You should consider filing a slash proposal if you have concrete evidence that a Human Verified profile is not a real, unique human. Valid reasons include:

  • Duplicate identities — The same person is verified under multiple profiles

  • Bot behavior — Automated posting patterns, impossible activity timestamps, or coordination with known bot networks

  • Admissions — The account has publicly stated or revealed non-human status

  • Technical evidence — Links to known sybil operations or provably automated infrastructure

When NOT to report

Do not file a slash proposal if:

  • You disagree with or dislike the user — That's not evidence of being non-human

  • The account is inactive or posts infrequently — Low activity is not proof of anything

  • You have a hunch but no evidence — You're staking your own credibility, so be sure

  • You're trying to settle a personal dispute — Slash proposals are for fraud, not grievances

Filing a bad-faith slash costs you. If your proposal is rejected, you lose the credibility you staked.

How to report

  1. Gather your evidence. Collect verifiable proof that the verified profile is non-human (screenshots, links, on-chain data, behavioral analysis, etc.)

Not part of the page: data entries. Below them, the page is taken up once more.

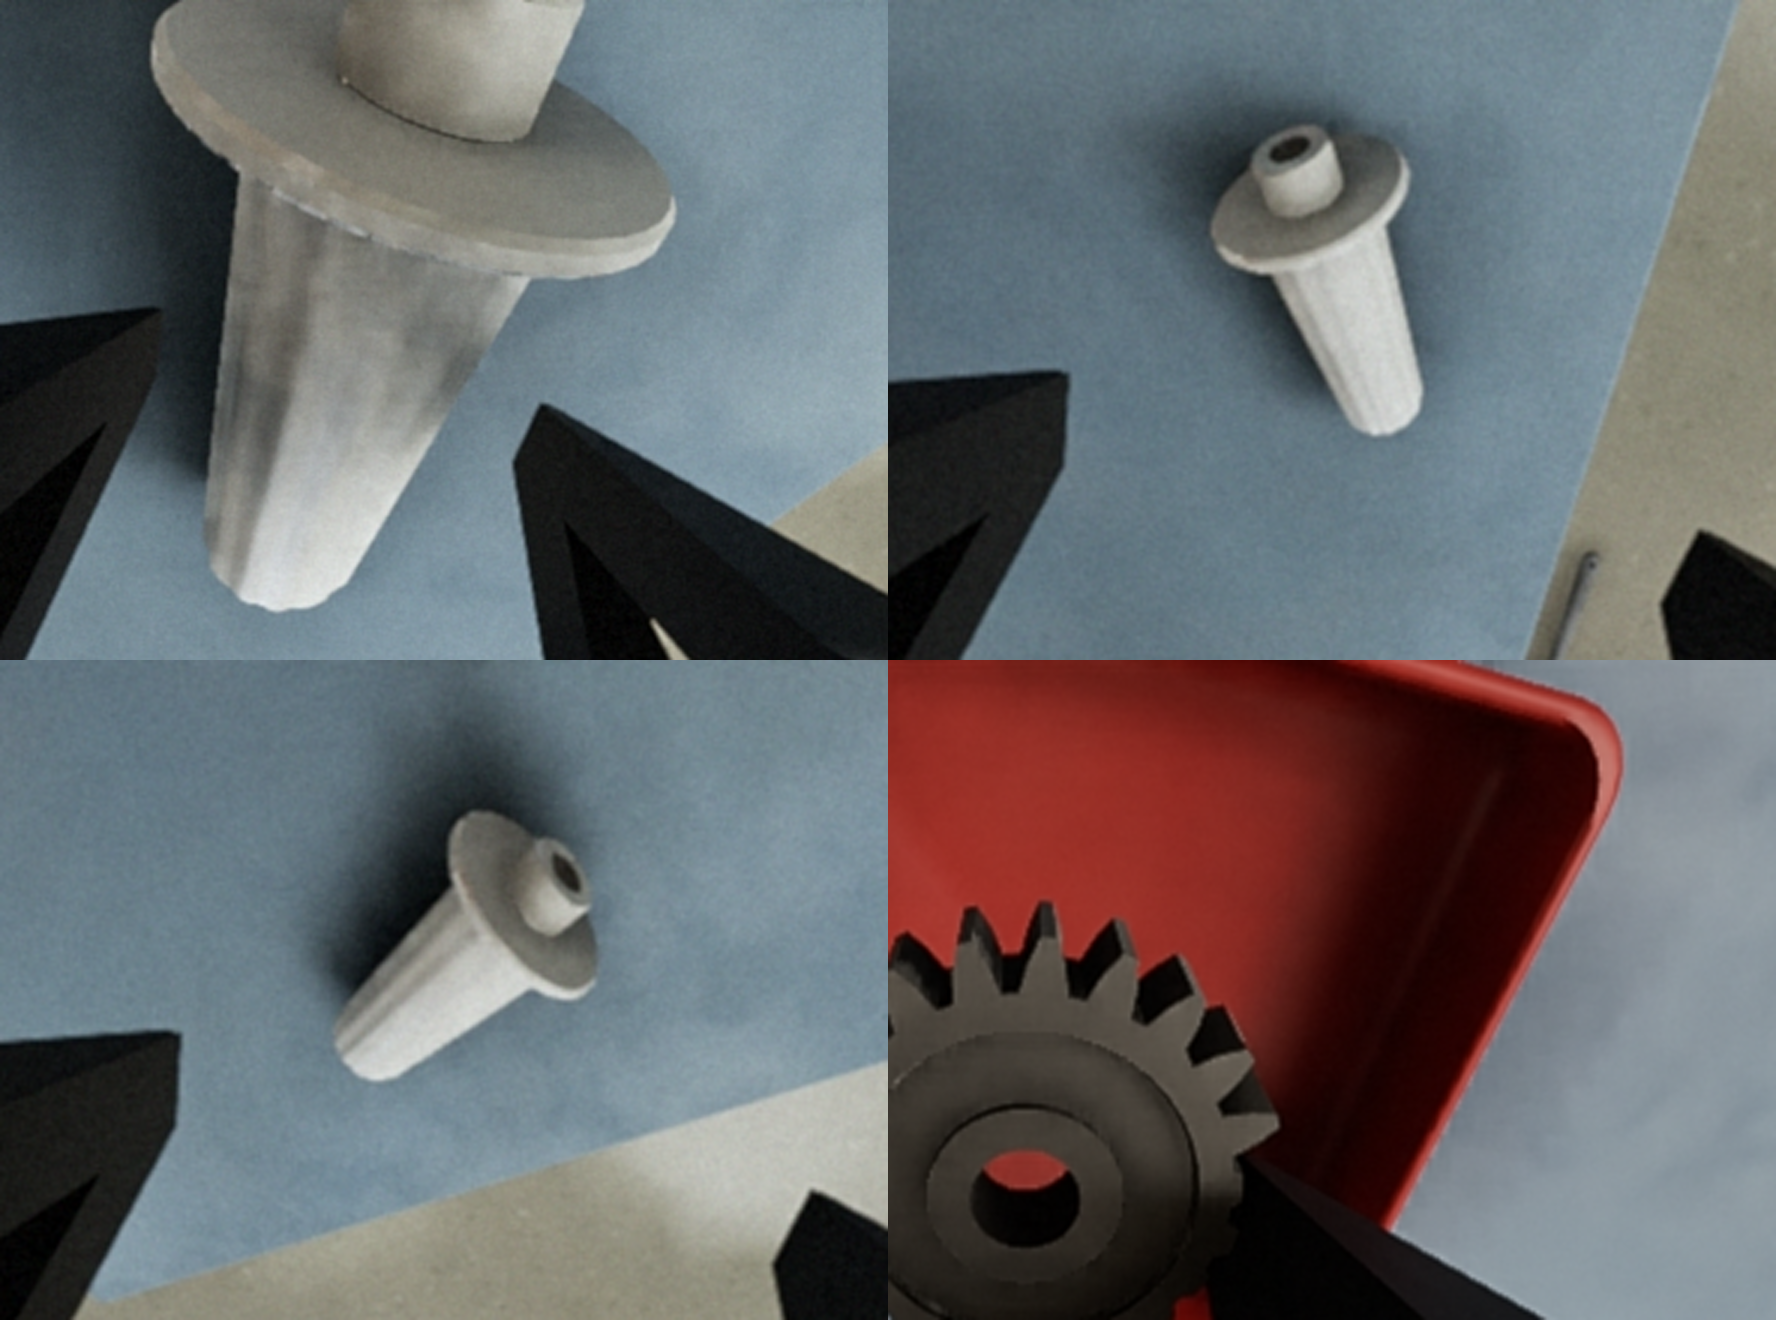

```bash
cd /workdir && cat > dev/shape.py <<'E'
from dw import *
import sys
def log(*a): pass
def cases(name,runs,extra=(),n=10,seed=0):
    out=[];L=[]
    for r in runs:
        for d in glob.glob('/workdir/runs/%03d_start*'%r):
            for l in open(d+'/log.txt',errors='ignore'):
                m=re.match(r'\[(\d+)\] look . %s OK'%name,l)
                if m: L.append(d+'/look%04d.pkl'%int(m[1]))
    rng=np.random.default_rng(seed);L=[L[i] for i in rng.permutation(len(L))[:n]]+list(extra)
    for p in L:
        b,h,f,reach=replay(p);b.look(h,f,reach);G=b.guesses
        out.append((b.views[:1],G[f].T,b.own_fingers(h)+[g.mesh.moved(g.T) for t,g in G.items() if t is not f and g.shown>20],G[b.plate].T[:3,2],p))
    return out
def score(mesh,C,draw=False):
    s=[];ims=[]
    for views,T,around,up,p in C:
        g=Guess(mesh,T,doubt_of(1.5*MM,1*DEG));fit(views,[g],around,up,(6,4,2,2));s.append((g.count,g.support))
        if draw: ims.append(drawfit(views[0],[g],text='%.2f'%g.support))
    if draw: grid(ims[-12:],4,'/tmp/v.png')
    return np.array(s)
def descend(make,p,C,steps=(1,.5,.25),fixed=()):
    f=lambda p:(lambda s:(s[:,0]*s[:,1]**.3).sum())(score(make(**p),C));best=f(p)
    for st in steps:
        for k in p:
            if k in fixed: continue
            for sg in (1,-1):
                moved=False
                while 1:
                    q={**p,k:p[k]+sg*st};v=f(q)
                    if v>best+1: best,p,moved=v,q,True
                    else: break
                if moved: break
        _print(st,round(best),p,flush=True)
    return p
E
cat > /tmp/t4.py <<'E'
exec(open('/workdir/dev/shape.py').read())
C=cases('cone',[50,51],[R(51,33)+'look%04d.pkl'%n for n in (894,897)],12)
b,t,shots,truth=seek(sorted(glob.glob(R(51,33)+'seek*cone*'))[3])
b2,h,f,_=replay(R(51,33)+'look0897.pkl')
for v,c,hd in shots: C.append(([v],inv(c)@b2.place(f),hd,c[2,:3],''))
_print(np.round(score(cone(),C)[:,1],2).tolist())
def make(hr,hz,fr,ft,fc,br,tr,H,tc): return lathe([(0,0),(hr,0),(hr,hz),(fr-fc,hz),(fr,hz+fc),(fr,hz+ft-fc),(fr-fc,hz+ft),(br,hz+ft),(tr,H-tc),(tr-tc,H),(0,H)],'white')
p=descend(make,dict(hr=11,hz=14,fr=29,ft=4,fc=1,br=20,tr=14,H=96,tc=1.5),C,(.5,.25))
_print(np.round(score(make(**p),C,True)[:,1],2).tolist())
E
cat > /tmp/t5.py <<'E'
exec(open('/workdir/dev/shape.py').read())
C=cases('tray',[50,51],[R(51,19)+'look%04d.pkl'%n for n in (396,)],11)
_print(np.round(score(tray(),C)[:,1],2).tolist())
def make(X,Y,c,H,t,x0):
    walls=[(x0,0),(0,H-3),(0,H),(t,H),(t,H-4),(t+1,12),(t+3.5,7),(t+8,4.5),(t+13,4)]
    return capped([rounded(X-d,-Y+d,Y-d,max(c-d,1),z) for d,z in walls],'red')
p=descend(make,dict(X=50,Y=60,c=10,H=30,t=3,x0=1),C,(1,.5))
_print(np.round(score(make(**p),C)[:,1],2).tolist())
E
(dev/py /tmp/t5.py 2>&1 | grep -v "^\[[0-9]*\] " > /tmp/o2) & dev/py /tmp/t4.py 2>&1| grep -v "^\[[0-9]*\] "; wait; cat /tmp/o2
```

  2. Initiate a slash proposal against the Human Verification bond through Ethos

  3. Stake your credibility. You must put up your own credibility as a bond, creating skin in the game that discourages frivolous accusations

What happens next

Once your slash proposal is submitted:

  1. Community review — Reputable Ethos users review the evidence and vote on the outcome, weighted by their credibility scores. This is not a popularity contest — voters are expected to evaluate the evidence objectively.

  2. Resolution:

    • If approved: The Validator who verified the fraudulent account loses 800 credibility and permanently loses the ability to verify humans

    • If rejected: You lose the credibility you staked as the proposer

The process follows Ethos's established social consensus mechanism, which has been battle-tested across other protocol functions.